November 1, 2018
US Inequality is Feeding on Itself
The fact that the richest Americans are grabbing such a big slice of the pie isn’t exactly breaking news.
What is news is that Wall Street is getting nervous about it. Moody’s Investors Service, a private watchdog for the federal government’s fiscal soundness, has concluded that inequality has reached the point that it threatens a system already being strained by increases in the federal debt. But Moody’s also noted that inequality is contributing to slower economic growth, which further aggravates inequality.
The high level of U.S. inequality today “sets us apart” from Canada, Australia, and several European countries, Moody’s said in an October report, “Widening Income Inequality Will Weigh on U.S. Credit Profile.”
Moody’s central concern is how inequality will affect the federal budget. When the economy slows in periods of high inequality, there are more lower-income households requiring support from costly programs like Medicaid. Federal tax revenues also decline during any downturn, leaving less money to pay for these means-tested programs and for social insurance programs like Social Security and Medicare.
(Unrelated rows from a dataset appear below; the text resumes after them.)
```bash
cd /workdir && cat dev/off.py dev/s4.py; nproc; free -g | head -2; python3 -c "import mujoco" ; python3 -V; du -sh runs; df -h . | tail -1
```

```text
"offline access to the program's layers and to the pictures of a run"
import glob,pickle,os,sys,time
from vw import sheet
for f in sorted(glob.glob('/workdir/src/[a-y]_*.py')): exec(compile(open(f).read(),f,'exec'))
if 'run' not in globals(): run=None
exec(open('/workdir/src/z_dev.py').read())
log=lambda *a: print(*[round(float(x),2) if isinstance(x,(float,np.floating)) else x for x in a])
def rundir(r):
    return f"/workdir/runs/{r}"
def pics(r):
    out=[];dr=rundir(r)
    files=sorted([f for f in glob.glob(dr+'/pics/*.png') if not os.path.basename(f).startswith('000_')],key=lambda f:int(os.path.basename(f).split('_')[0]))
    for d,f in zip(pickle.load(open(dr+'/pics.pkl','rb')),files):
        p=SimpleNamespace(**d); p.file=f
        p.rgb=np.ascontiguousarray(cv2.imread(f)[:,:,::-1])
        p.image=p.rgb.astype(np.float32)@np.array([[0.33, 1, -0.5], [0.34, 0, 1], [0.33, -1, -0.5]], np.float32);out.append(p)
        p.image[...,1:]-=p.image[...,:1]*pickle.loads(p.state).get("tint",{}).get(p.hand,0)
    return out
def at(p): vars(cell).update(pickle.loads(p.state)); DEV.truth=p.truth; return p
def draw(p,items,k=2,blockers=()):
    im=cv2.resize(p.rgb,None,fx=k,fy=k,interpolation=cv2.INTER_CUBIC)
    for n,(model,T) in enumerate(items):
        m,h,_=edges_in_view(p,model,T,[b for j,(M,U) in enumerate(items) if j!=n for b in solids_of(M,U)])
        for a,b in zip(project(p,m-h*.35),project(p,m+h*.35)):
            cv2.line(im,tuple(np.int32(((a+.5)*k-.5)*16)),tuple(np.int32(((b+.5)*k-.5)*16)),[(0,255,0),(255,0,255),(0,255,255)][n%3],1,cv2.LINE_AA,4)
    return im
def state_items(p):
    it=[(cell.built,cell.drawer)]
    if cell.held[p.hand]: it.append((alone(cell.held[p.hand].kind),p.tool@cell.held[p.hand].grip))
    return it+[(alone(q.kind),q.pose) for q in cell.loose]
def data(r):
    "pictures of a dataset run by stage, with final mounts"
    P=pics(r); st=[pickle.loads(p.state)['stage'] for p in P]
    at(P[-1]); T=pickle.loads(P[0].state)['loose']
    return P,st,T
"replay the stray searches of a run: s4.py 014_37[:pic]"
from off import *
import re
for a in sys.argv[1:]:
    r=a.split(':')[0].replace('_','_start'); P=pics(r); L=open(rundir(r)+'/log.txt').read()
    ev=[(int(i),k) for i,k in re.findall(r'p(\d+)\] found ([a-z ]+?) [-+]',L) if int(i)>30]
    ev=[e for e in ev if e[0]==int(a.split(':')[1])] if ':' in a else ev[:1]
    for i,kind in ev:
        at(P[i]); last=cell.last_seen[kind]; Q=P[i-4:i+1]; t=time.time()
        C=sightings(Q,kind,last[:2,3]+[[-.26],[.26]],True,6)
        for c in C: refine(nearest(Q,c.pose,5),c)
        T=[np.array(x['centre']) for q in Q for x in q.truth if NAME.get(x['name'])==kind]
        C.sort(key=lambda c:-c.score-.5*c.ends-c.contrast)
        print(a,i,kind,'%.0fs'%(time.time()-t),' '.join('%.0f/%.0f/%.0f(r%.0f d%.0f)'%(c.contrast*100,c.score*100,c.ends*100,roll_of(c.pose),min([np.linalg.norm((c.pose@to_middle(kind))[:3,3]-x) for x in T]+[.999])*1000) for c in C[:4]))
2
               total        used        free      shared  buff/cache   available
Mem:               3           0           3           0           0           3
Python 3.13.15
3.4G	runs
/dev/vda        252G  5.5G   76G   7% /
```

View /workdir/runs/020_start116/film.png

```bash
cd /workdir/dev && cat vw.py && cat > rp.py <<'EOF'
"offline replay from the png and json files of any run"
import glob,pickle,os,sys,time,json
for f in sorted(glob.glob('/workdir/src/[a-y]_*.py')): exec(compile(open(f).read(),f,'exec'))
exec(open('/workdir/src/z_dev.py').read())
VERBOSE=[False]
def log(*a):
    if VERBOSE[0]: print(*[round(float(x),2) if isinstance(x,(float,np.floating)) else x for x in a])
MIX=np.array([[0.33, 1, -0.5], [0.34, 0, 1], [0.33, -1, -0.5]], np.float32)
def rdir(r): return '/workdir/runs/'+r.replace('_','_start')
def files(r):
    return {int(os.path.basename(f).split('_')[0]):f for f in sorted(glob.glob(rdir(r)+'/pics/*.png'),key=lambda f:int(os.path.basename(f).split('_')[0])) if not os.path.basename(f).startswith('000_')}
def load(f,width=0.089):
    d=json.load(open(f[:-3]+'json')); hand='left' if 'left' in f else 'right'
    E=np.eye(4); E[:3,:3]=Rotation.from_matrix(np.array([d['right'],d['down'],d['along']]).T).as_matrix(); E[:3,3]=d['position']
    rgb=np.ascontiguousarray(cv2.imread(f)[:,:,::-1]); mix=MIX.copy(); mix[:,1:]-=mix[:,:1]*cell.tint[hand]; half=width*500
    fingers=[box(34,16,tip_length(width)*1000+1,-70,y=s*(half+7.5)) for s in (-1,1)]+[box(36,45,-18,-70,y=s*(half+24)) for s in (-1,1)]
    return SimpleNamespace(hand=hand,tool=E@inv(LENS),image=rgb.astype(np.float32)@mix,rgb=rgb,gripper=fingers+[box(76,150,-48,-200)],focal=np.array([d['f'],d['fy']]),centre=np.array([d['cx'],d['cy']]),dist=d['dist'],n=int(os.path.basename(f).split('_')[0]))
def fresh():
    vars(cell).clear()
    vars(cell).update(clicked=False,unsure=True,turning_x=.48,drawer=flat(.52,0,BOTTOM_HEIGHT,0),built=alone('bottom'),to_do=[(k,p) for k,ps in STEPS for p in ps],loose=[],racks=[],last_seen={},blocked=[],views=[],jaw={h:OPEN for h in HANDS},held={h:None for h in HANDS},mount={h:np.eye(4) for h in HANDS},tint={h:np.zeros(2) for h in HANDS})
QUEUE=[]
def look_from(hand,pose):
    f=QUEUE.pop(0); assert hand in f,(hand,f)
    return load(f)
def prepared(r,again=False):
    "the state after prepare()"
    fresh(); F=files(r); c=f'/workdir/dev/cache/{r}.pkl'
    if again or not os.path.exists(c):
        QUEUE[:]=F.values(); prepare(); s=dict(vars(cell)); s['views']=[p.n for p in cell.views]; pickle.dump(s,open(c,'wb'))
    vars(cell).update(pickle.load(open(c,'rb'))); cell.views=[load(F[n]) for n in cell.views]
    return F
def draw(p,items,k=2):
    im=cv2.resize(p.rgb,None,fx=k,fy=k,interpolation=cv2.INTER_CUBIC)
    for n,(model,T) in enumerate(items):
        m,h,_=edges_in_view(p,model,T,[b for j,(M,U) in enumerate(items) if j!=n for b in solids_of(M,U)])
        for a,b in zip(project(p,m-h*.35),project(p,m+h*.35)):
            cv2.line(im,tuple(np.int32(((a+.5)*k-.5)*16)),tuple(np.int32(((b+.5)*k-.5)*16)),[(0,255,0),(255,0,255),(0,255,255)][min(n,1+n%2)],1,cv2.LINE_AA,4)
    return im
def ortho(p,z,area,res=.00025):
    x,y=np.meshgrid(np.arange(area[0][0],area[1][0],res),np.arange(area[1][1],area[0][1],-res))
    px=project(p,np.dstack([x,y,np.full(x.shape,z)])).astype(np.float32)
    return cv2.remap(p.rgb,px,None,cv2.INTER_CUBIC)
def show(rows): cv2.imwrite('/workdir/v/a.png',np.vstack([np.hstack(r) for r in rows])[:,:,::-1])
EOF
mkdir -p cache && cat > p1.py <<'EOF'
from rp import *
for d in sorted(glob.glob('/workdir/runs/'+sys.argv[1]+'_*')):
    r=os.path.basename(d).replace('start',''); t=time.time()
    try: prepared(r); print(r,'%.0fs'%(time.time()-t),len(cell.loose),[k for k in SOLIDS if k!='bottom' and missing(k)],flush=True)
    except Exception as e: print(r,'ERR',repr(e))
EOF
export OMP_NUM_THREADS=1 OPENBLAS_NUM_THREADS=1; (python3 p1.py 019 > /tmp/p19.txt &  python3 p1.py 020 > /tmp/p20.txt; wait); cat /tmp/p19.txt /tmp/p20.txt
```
The firm’s second concern is that inequality is a drag on the economy. When the middle-class is squeezed, for example, they have less money to buy consumer goods. And when the economy slows down, inequality can increase, as it did in the years after the 2008-2009 recession.
This has played out in a widening wealth gap, Moody’s said. The typical lower and middle-income worker’s net worth – assets minus liabilities – has shrunk since the recession, while net worth rose sharply for the people at the top.
One big reason for widening inequality is the stock market. Even though the market declined sharply this month, the post-recession bull market has beefed up investment portfolios – but only for the 50 percent of Americans who own company shares or stock mutual funds.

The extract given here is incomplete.